The amendments proposed by the convention of Massachusetts were, as was claimed by those who advocated them, of a general, and not a local character; but they were at the same time highly characteristic of the State. They may be divided into three classes. One of them embraced that general declaration which was afterwards incorporated with the amendments to the Constitution, and which expressly reserved to the States or the people the powers not delegated to the United States. Another class of them comprehended certain restraints upon the powers granted to Congress by the Constitution,

with respect to elections, direct taxes, the commercial power, the jurisdiction of the courts, and the power to consent to the holding of titles or offices conferred by foreign sovereigns. The third class contemplated the two great provisions of a presentment by a grand jury, for crimes by which an infamous or a capital punishment might be incurred, and trial by jury in civil actions at the common law between citizens of different States.

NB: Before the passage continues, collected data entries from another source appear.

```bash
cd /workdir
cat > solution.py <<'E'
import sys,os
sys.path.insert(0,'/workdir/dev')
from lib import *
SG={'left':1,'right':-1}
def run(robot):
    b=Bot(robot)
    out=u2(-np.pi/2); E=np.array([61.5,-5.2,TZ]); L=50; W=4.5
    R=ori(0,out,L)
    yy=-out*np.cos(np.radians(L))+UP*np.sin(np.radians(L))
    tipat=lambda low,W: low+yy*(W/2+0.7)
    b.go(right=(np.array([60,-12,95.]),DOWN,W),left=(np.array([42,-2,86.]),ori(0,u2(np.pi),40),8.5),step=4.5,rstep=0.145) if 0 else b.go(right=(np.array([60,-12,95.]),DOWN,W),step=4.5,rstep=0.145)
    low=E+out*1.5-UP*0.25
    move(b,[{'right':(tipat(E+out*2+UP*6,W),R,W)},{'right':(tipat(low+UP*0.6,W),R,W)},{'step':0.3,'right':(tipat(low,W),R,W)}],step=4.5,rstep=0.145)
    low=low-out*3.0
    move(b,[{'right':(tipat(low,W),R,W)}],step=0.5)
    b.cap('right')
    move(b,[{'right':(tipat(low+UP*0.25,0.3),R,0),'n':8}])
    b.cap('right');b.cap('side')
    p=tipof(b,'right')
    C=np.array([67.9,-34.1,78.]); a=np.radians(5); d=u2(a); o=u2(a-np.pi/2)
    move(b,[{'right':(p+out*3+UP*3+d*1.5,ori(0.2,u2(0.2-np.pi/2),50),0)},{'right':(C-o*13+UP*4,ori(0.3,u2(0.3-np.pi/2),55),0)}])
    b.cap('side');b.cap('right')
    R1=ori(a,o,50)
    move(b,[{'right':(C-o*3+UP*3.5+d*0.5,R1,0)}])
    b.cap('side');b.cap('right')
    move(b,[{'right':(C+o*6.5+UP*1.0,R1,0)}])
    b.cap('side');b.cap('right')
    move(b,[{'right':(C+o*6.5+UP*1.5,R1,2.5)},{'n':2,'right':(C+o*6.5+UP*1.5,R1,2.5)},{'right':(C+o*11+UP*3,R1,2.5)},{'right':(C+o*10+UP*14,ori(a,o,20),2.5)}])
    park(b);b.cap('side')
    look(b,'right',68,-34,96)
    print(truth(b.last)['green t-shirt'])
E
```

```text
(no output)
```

The people of Boston, although in general strongly in favor of the Constitution, had carefully abstained from every attempt to influence the convention. But now that the ratification was carried, they determined to give to the event all the importance that belonged to it, by public ceremonies and festivities. On the 17th of February, there issued from the gates of Faneuil Hall an imposing procession of five thousand citizens, embracing all the trades of the town and its neighborhood, each with its appropriate decorations, emblems, and mottoes. In the centre of this long pageant, to mark the relation of everything around it to maritime commerce, and the relation of all to the new government, was borne the ship Federal Constitution, with full colors flying, and attended by the merchants, captains, and seamen of the port. On the following day, the rejoicings were terminated by a public banquet, at which each of the States that had then adopted the Constitution

1

1 This was the first of a series of similar pageants, which took place in the other principal cities

of the Union, in honor of the ratification of the Constitution.